Mas isso é o cúmulo! Mata minhas violetas e ainda por cima me chama de vegetariano!

ALICE

Sinto muito! Foi a única idéia que pintou na minha cabeça...

ERNESTO

Pois eu vou sair agora e comer um filé enorme... o maior que eu encontrar!

(Sai.)

CENA 7

ALICE

Coitado! Tão jovem e tão neurastênico... Mas, descontando aquele ar de superioridade insuportável, até que ele é simpático. Eu vou fazer uma surpresa pra ele! (Pega um livro que estava escondido.) Vamos ver: duas xícaras de farinha de trigo... (Com o livro na mão vai até o armário da cozinha e olha.) Tudo bem. Duas colheres de azeite. Certo. Dois ovos. Uma lingüiça média. (Pausa. Pensa.) Pronto. Começou a complicar... O que é uma lingüiça média? Um palmo? Bom, a grande deve ser assim... (Confusa, falando para o livro) Custava alguma coisa ser mais explícito? Dizer: 15, 20 centímetros? Assim fica difícil...

VOZ DA MÃE

Não faça nenhuma bobagem. Um passo em falso e tudo está perdido. Quem ama deve saber adivinhar os menores desejos do ser amado, elogiar sempre as suas qualidades... Amar é

(38)

esquecer de si mesmo em benefício do outro; amar é colocar os próprios prazeres em segundo plano, é abrir mão dos nossos caprichos e interesses mesquinhos, é doar-se completamente...

(Alice fecha a porta do armário da cozinha, que deixou aberta, e pára a voz da mãe. Ouve barulho e percebe que Ernesto está chegando. Guarda correndo os utensílios de cozinha e esconde o livro no armário da sala.)

CENA 8

(Quando Ernesto entra, ela já está deitada no tapete, com o head-fone no ouvido, de olhos fechados, batendo os pés no ritmo da música. Ele traz um embrulho de presente na mão. Joga-o perto dela e sai para a cozinha.)

ALICE (assustando-se) Ai! Que é isso?

ERNESTO Abre!

ALICE (sem ouvir) Heim?

ERNESTO (tirando-lhe o fone de ouvido) - Abre!

ALICE (abre o embrulho, tira um vestido e examina-o) Que é isso?

ERNESTO Um vestido!

(39)

ALICE Que é um vestido eu estou vendo, mas pra que é isso?

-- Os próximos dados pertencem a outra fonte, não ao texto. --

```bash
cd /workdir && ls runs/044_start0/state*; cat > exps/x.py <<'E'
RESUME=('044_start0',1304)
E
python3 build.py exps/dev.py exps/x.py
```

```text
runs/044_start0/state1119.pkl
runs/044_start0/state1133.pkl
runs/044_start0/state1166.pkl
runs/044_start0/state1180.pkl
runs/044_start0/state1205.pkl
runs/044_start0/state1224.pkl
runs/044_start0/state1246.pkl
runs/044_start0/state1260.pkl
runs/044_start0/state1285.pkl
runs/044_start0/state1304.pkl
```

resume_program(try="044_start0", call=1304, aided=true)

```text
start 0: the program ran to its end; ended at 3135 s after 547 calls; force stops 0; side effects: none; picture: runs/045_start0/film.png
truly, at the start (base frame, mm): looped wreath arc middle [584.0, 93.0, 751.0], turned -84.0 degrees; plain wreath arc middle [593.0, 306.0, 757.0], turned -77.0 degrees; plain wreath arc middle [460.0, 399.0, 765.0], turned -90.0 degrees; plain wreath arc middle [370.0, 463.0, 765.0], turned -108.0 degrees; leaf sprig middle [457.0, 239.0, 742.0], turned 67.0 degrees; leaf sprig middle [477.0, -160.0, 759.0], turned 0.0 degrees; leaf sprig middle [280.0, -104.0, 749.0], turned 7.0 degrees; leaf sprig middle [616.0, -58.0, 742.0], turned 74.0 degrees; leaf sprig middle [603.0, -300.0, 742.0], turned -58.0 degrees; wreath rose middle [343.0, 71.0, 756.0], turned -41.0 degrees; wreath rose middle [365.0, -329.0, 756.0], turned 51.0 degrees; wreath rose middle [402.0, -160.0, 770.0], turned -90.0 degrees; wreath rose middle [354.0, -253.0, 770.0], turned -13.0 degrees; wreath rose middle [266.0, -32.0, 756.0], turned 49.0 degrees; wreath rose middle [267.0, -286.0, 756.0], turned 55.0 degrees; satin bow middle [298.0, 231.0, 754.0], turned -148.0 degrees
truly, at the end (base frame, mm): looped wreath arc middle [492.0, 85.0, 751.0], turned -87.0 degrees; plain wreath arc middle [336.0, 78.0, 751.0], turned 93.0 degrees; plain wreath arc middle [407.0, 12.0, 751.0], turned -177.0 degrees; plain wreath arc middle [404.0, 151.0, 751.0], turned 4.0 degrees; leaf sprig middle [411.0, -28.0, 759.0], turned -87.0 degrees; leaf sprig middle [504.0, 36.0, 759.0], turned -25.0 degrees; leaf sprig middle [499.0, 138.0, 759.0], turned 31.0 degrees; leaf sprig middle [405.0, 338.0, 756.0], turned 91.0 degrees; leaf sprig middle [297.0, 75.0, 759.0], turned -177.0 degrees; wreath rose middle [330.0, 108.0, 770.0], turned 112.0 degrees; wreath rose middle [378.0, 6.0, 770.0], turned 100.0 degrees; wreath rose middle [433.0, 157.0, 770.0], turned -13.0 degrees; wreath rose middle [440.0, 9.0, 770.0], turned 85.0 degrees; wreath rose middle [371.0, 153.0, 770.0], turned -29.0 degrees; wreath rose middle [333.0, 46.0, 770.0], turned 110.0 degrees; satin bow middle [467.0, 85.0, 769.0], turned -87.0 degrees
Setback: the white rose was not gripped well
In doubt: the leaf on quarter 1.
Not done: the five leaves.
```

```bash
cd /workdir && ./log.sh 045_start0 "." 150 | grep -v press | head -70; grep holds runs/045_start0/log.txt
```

ERNESTO A gente não vai sair, hoje de noite? Trouxe pra você!

ALICE Pra quem? ERNESTO Pra você! ALICE Pra mim?

ERNESTO (começando a se impacientar) É! Pra você. ALICE Pra mim ? ERNESTO Pronto! Começou. ALICE Eu só estou perguntando! ERNESTO (irritado) Quem é que usa vestido aqui? Eu ou você?

ALICE (espantada, olhando para si mesma) Que eu saiba, nem eu nem você!

(40)

ERNESTO Você não vai vestir?

ALICE Você comprou este vestido pra mim? Eu não acredito.

ERNESTO (rindo) Comprei!

ALICE Pra mim?

ERNESTO Foi! Gostou? É lindo, né?

(Ela sobe para o mezanino, vai para a frente de um espelho e coloca o vestido sobre o corpo.)

ERNESTO (falando de baixo, da sala)

É lindo, né? Eu sabia que você ia gostar... desde aquele dia que a gente passou na porta daquela loja, e você ficou olhando... Eu vi que você tinha gostado... (Estranha o silêncio dela.) Não é lindo?

ALICE (descendo)

É horrível! A roupa que eu gostei estava do lado desse... disso aqui! Ah! Meu deus! Onde eu tava com a cabeça na hora que... Agora eu sei porque é que acontece tanta tragédia conjugal! Porque só de pensar que você comprou isso aqui, pensando em mim, eu tenho vontade de te matar...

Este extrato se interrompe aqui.